Crucially, the ICO found that the breach was preventable. DPP had failed to implement what, in the eyes of the Authority, are seen as common best-practices and measures such as limiting administrative access, conducting access reviews, or deactivating dormant accounts. These were not advanced security controls, but rather routine actions the ICO described as “straightforward” and that “could have been implemented prior to the incident at minimal cost”.

Furthermore, DPP did not initially treat the incident caused by the ransomware attack as a reportable breach, misunderstanding that the loss of access—alone—constitutes a personal data breach under the UK GDPR. As a result, notification to the ICO occurred 43 days after DPP became aware of the incident, far beyond the 72-hour reporting window under Article 33.

Recurring Failures and Key Lessons Across Cases

Despite the differences in sector—IT services, biotech, and legal—these cases revealed shared weaknesses in fundamental data protection practices. At the same time, according to the ICO such weaknesses must be addressed also as best practices:

  • Multifactor Authentication (MFA) was either not used or inconsistently applied, despite being a long-established industry standard. The ICO expects MFA as a minimum safeguard, especially for administrator and customer-facing accounts.
  • Mismanagement of administrator accounts, especially dormant or legacy ones.
  • Data retention and minimisation policies were either absent or ignored particularly for special category data.
  • Patch management and vulnerability scanning was neglected, allowing known exploits to remain unaddressed. .
  • Risk assessments were missing or superficial, even where high risk processing activities were performed.
  • Breach monitoring, detection, and response to unauthorised access or system anomalies were weak or delayed

In each case, the ICO underlined that these failings were avoidable. Organisations are expected to take proactive, risk-based measures to comply with Articles 32 UK GDPR, not simply respond after the fact.

Case Takeaways

Each case demonstrates that the ICO expects organisations to adopt not just basic technical measures, but a strategic and well-documented approach to data governance.

  • Basic security measures like MFA, patching, and monitoring are non-negotiable.
  • DPIAs must be real tools for risk analysis—not box-ticking exercises.
  • Breach response plans must be operational, not theoretical.

Accountability must be embedded in governance, with privacy professionals empowered to act—not sidelined.

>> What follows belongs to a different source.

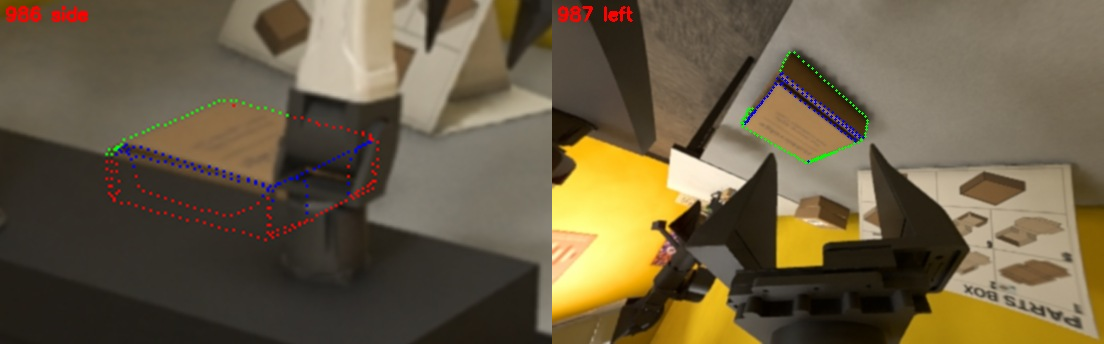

If your organisation processes sensitive data or operates in a high-risk sector, these cases offer an unambiguous message: regulatory tolerance for basic security lapses is diminishing. The ICO’s decisions are not simply punitive—they are intended as sector-wide guidance for what “appropriate” measures look like in practice. Learning from others’ mistakes is not just prudent; it may be essential to avoiding the next enforcement notice.

These cases reinforce the value of embedding qualified privacy expertise within organisations. Whether via a designated Data Protection Officer or retained legal counsel, companies must ensure that data protection is not siloed, but woven into IT strategy, operational planning, and incident response.